Did some work so allowing myself to journal more... Thinking about making friends... I have it in my mind to make friends with people who I look up to, but that what I like about these people is how they use their time to do cool things... making stuff, reading, improving skills and mental well-being, etc... Which is what I am attracted to, but also makes me feel self-conscious asking for any of that time


10.01.25

Have been sick since sunday and although annoying I like the excuse to stay inside and to be babied. My phone is feeding me one million videos about mothers with young children and they all have horrowing birth stories. I often wish my partner could be pregnant because I know I want to raise kids but the body horror of it all...


5.09.25

My mom keeps sending me texts about how much pain she's in and then sending me houses she thinks we should buy together. Deryk has been talking more about wanting to move out of the city now that he's done school. It seems like the universe wants me to move into a house with my ailing mother and my boyfriend. Mixed feelings... I wish I knew more people with elderly or disabled parents. My mom's pain is so real to me, but living with her is hard. No matter what I do I am on the hook for her suffering. When she dies, I want to think that I did the best I could. What is a bigger betrayal-- making the choice that I know increases her suffering (and also mine via guilt), or making the choice that I know will make life harder and worse for me. Whatever. Whenever I start to feel sorry for myself for having had a disabled mom, I try to think about the things I like about myself that were shaped by my mom. She loves me a lot and that's something


5.08.25

My deryk's family's dog died and I am so unreasonably sad about it... I feel so sluggish and leaky.. work is so busy and I can't do ittt I need to cryyyy.

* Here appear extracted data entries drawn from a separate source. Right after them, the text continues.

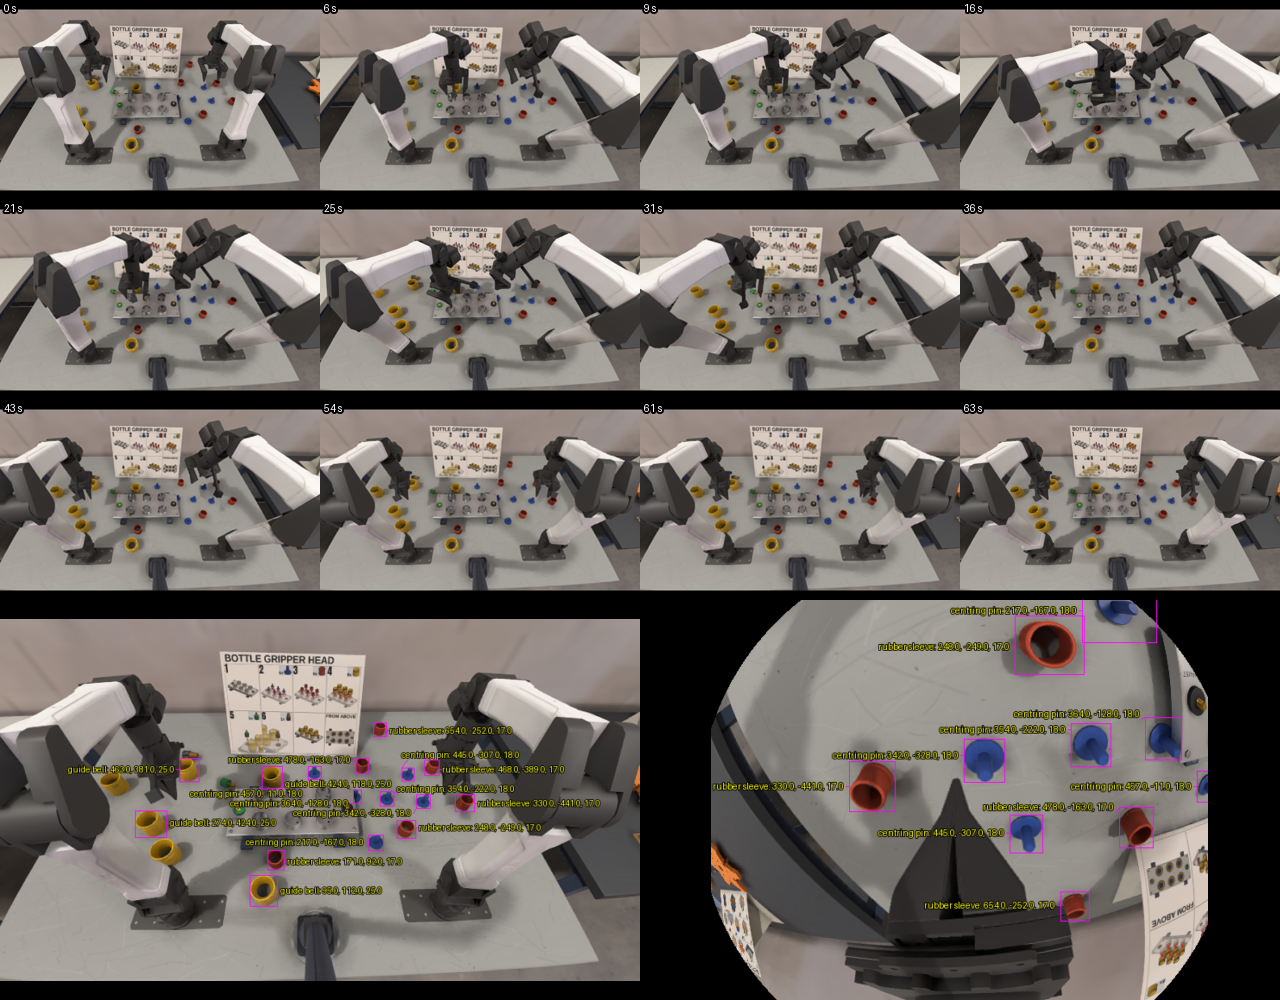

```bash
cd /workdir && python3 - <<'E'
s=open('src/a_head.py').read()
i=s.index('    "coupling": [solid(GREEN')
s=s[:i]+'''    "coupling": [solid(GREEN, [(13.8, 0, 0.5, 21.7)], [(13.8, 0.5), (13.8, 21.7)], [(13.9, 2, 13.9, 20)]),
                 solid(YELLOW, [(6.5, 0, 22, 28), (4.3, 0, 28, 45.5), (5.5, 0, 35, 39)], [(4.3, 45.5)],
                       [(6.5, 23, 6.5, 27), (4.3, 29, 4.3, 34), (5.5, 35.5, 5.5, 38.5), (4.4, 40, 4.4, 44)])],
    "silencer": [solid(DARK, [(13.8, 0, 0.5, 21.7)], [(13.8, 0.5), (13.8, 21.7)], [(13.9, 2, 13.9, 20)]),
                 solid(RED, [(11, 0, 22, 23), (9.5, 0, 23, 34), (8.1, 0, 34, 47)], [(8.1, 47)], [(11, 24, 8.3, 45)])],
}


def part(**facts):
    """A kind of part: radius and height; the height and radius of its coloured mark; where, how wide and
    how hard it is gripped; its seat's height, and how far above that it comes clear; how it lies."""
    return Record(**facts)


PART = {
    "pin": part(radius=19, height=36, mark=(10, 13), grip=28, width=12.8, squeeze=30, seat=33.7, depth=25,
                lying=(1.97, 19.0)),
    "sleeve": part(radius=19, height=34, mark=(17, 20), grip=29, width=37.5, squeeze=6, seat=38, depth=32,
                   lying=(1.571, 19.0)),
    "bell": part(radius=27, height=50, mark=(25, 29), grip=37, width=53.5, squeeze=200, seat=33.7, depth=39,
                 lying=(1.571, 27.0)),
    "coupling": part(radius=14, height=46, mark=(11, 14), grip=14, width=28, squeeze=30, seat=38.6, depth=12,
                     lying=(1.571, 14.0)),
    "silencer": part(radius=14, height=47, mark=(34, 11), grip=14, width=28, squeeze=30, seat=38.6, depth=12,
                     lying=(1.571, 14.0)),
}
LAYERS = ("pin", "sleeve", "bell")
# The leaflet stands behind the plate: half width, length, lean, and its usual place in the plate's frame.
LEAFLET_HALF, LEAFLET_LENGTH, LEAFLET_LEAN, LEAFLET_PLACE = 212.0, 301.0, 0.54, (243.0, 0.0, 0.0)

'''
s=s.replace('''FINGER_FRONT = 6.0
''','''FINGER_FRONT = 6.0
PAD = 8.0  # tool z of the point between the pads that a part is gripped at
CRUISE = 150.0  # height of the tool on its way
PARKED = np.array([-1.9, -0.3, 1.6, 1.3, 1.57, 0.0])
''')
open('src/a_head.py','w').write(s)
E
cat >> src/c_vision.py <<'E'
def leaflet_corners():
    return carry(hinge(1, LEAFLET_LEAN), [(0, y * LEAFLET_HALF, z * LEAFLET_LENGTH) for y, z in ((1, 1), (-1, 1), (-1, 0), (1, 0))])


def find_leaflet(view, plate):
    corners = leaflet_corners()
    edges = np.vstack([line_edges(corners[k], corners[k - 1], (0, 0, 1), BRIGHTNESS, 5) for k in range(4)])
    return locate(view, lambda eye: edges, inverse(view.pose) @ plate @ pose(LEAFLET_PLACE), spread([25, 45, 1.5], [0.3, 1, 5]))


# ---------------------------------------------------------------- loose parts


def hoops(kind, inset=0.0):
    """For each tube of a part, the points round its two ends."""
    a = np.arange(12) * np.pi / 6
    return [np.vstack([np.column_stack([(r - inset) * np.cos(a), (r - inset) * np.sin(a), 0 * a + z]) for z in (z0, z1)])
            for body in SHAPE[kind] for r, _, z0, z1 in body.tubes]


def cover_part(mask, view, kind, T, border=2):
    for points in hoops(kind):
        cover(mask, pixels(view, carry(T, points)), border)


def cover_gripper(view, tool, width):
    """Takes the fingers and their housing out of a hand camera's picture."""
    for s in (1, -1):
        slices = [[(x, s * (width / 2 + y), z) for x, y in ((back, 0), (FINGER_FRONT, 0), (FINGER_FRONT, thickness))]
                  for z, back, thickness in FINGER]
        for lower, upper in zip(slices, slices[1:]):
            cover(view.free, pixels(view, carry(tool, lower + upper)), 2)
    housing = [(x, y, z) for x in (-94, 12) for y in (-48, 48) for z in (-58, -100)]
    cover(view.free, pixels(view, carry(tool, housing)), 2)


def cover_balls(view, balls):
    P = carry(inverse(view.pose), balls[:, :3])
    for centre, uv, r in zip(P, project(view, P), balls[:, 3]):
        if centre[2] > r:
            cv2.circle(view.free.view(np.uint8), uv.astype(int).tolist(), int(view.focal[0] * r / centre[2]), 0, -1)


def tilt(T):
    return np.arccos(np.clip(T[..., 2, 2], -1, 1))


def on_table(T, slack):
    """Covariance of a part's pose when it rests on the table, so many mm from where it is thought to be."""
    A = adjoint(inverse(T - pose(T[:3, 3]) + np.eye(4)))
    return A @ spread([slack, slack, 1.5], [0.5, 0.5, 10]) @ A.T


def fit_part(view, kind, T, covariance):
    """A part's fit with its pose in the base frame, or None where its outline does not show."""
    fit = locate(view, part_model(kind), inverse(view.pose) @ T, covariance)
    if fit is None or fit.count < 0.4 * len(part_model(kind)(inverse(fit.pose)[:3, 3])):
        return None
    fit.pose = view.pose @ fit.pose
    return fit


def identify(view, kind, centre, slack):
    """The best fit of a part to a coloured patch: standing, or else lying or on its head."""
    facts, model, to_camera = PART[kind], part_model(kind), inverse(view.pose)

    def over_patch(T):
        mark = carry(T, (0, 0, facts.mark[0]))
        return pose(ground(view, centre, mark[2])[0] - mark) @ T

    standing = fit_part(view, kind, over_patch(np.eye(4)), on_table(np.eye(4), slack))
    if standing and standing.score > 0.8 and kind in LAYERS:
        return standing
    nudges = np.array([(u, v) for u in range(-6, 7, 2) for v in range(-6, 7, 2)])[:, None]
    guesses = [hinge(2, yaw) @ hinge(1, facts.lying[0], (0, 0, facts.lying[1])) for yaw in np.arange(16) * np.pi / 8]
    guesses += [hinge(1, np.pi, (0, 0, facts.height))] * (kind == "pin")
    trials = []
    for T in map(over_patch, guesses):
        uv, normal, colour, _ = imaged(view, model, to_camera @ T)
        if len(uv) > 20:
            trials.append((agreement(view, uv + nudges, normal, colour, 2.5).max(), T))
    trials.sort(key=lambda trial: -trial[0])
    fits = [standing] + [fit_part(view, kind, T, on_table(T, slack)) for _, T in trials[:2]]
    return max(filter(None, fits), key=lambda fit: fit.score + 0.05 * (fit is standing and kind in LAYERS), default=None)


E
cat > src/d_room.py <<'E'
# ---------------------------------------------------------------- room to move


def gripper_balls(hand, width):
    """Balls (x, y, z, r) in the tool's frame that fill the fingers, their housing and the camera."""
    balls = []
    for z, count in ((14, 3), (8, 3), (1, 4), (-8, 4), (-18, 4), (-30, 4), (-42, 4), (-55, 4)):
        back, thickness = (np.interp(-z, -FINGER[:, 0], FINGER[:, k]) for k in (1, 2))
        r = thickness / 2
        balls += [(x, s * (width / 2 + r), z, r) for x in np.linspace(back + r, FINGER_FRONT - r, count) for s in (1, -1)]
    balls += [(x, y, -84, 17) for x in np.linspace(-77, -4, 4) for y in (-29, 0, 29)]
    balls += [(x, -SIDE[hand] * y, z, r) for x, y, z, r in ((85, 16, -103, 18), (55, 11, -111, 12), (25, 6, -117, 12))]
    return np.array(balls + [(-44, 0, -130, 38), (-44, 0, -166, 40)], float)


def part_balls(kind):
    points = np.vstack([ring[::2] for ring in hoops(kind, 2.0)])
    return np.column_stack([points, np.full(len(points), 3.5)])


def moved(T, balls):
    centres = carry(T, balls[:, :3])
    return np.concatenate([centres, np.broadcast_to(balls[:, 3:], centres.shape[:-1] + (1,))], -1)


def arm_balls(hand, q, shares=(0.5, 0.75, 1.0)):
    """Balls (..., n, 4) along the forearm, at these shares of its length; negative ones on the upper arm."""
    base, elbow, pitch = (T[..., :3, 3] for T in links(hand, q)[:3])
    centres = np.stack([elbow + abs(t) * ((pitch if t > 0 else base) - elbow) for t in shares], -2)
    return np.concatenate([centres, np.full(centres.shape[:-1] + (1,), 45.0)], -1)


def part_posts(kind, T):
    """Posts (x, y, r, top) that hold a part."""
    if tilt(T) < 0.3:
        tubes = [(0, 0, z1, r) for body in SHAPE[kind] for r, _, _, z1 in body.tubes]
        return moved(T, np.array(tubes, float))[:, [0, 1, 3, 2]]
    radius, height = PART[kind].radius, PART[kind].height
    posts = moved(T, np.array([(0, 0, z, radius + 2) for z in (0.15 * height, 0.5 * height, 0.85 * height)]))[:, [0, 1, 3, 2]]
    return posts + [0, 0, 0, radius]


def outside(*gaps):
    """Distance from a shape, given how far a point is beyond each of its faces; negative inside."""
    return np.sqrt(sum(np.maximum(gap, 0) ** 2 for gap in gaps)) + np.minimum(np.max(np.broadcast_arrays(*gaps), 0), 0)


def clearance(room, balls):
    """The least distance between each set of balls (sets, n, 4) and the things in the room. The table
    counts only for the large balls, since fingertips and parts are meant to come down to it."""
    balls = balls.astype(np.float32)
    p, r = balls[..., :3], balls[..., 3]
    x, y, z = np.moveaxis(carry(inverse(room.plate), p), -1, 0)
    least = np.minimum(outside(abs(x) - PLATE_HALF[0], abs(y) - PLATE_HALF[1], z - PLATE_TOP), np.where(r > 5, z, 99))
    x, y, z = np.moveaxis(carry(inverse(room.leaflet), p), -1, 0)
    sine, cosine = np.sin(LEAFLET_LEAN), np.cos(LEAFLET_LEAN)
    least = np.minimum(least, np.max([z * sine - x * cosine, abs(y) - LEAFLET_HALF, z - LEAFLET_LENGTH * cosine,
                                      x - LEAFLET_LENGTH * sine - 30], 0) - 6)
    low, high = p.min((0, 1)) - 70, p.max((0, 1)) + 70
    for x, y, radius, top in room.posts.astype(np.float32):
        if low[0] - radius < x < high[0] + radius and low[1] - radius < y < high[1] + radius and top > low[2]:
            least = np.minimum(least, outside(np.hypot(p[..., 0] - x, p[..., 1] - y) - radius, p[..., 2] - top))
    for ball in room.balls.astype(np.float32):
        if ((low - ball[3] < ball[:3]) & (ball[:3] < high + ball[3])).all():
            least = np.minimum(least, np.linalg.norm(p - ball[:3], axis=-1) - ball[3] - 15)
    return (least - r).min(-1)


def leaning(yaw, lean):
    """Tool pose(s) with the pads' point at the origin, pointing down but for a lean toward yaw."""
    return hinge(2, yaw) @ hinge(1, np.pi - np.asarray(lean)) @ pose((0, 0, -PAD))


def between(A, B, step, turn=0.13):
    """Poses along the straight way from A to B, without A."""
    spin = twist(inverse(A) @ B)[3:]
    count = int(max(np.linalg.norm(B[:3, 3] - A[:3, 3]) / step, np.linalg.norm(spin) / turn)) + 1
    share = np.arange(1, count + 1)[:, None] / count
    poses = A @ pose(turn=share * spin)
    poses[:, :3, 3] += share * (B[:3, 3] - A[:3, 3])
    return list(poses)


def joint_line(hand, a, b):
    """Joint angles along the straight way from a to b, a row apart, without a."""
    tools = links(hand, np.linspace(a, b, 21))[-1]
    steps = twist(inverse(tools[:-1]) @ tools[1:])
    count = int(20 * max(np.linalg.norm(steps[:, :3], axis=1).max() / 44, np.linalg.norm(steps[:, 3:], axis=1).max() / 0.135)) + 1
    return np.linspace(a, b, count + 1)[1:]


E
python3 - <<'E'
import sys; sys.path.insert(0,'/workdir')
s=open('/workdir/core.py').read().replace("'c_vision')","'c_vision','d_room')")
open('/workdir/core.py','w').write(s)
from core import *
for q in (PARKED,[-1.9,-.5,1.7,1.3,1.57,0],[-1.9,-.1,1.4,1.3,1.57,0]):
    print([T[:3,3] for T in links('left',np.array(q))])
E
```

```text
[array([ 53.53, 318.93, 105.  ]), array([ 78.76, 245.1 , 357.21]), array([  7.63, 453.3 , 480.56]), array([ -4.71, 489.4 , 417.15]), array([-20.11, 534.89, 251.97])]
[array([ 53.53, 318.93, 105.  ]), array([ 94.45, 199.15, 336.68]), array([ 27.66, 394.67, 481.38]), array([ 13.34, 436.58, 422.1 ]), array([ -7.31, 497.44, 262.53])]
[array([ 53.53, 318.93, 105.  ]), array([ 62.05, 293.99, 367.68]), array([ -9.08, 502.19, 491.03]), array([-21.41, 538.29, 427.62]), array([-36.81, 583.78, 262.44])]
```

I just wish I knew that the last time I saw her would be the last time


5.02.25

For her birthday ridgewood gave Ashley a white husky named wendy. She smells really bad


5.01.25

Last night I met my best friend once removed (the best friend of my best friend's best friend). I love how small and sweet the world feels lately. I am planning to spend the whole summer on a big blanket in Clark Park, where I will know lots of the other people coming to lie on blankets, and I will try to get them all to play soccer with me.


I was late to the writing club last night because Callie and I were at a murder mystery party at the PMA. It was honestly epic... probably one of the better perks of working in events is that I get invited to events for events people, where venues try to show off and give you free prosecco. Callie ran into a friend who is also my coworker, and none of us knew how we were connected until we were solving a murder together. The world is small and sweet


Tonight I will board amtrak and see Ashley and eat Mexican food :) I can't wait to play with Margot and splash in the creek. Work is so stressfull but everything else is so nice, which tell me that once work is done being stressful I will have the best summer ever.